I know that if I emphasize too strongly what is happening in Greece I will be accused of being another Chicken Little proclaiming that “the sky is falling.” But reality is that a default by Greece on its debt obligations will likely have a serious adverse impact on us in the United States. But before I explain why let me back up a bit and give you a brief overview of what’s going on.
The Greek sovereign debt crisis has grown to the point that it is no longer a question of if Greece will default on its debt it’s now only a matter of when. It’s going to happen. Last week Standard & Poors lowered the country’s debt rating to triple C – its worst rating for any country in the world. The Greek government is teetering on collapse as massive demonstrations express their rage and frustration in the streets.

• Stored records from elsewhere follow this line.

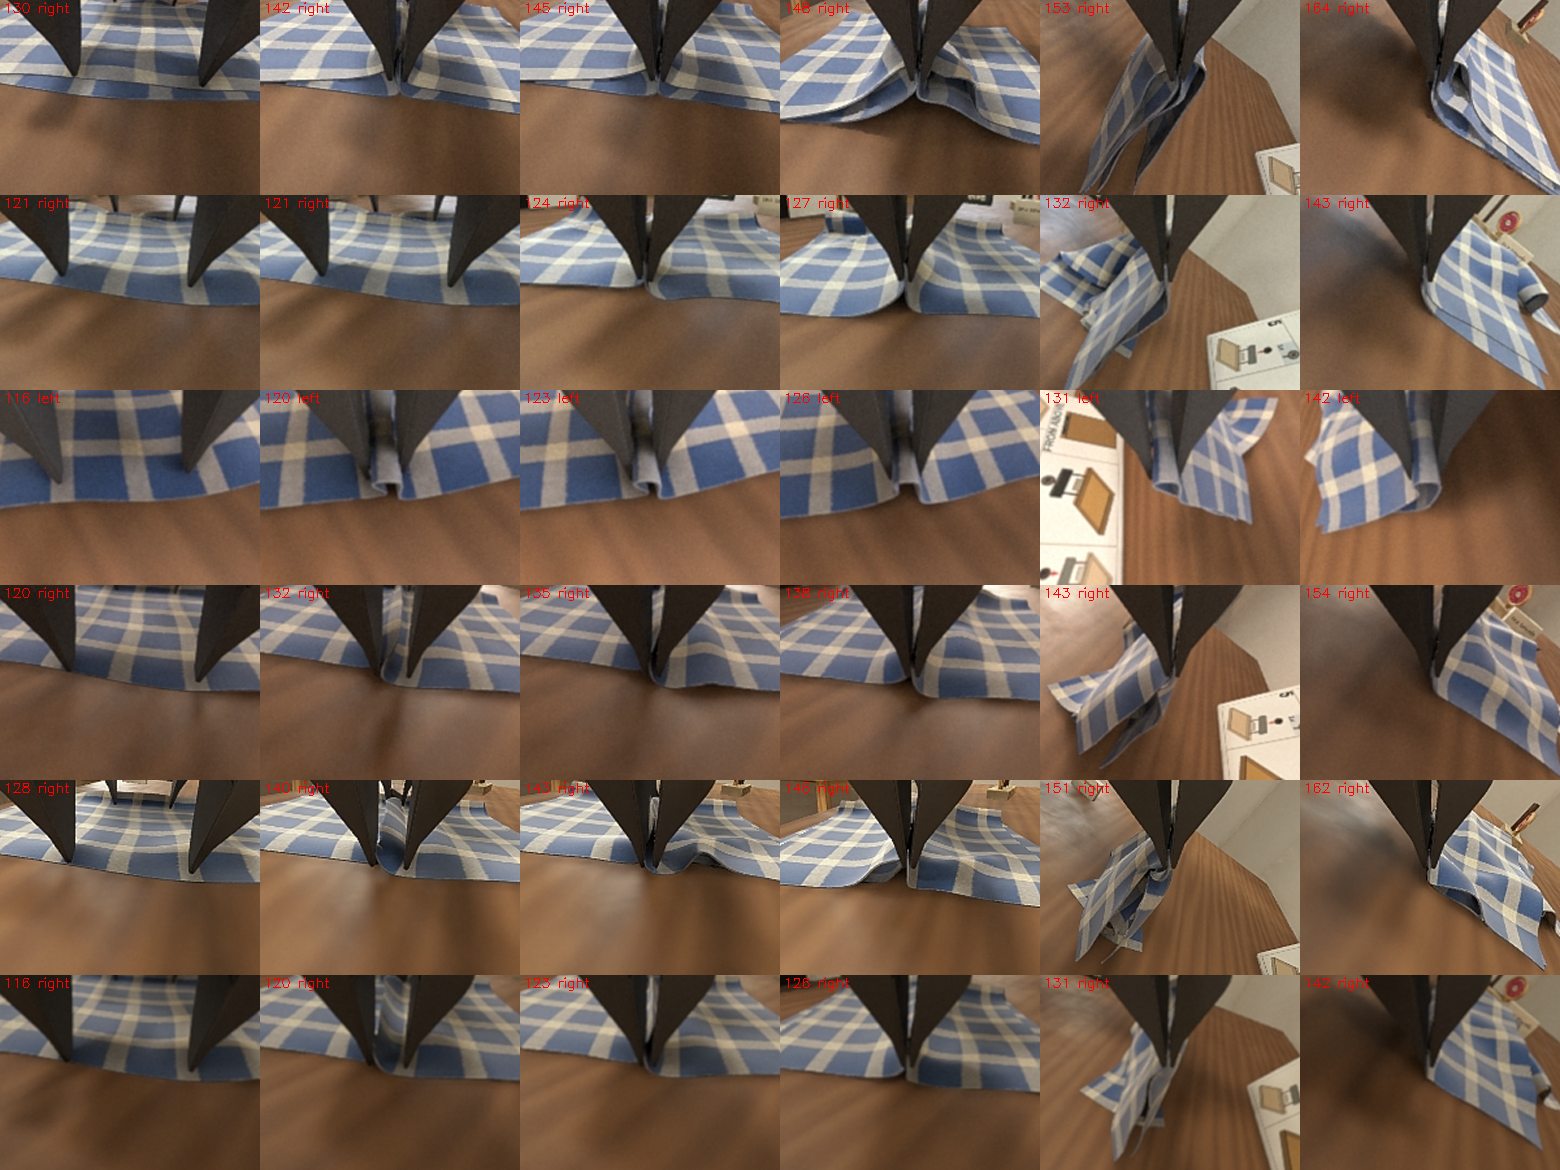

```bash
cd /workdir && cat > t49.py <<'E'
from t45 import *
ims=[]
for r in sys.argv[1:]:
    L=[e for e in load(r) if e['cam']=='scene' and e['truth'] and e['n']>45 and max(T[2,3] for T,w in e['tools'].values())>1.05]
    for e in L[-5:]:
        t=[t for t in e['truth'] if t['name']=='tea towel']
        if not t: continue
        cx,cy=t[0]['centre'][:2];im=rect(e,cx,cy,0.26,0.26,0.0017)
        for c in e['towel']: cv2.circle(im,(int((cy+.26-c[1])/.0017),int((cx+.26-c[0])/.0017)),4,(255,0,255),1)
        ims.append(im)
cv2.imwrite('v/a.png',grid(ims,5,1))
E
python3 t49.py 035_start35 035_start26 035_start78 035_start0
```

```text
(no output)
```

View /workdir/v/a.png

A survey indicated that 85 percent of all Greeks would rather default on their country’s debt than institute the severe austerity measures that are being proposed for a temporary bailout. And make no mistake it is a temporary bailout. Barring an absolute miracle any bailout will only delay the inevitable. They have already tried “kicking the can down the road” too many times and at some point they will have to pay the piper.
There are three ways a default by Greece on their debt will affect us:
1. A small portion of their debt is borrowed from U.S. banks – $10 billion or about 5% of their total debt. It’s not pocket change but that amount is not a serious exposure to their debt. That can be absorbed by our banks.
2. However, U.S. banks through credit defaults swaps have indirect exposure to 56% of the total Greek debt. This represents $116 billion of the total $206 billion that Greece owes. That’s huge! Simply put, a credit default swap is default insurance. What has happened is European banks have lent money to Greece but insured their Greek loans with default insurance from U.S. banks.
So the big question is, which no one has an answer for, “Will the Greeks be able to restructure their debt (negotiate a lower interest rate, maybe a forgiveness on some of the debt, etc.) or will it be a complete default?” If it is a restructuring of debt (kind of a “soft landing”) the European banks will absorb the losses. It will not likely trigger the default insurance. If it is a complete default, then it is likely that the American banks’ credit default swaps will take the hit. And because most of those American banks who issued the credit default swaps are “too big to fail” guess who will be footing the bill?
3. As tight as credit has been over the past three years, it’s going to get even tighter if $100+ billion is taken out of U.S. banks to pay off the credit default swaps on the defaulting European bank loans to Greece. That money would better served lending to worthy businesses and individuals in the U.S. That’s the real killer concern.
Here’s my thinking on this situation:
1. Banks are hoarding cash. They are reluctant to lend to businesses, to consumers and on commercial real estate which would help get this economy going again. The potential default by Greece and others – Portugal, Ireland, and Italy are next in line – will only make matters worse if American banks are picking up the tab through credit default swaps.
2. Congress needs to enact legislation regarding credit default swaps that either bans this financial product or greatly reduces the American taxpayers’ risk if something goes horribly wrong.
3. Finally, it’s time to get tough on banks that make stupid investment decisions. The federal government should not have to provide bailout money to keep these banks solvent. Let them fail!
Sources: Time to Get Outraged, Thoughts from the Frontline by John Mauldin, June 10, 2011; Greek Debt Tsunami Could Reach U.S. Shores, MSNBC.com by John W. Schoen, June 16, 2011; Greek Crisis May Put California Bank in Play, The Street, by Dan Freed, June 16, 2011; Global Markets Shaken by Greek Debt Crisis, AlJazeera.net, June 16, 2011.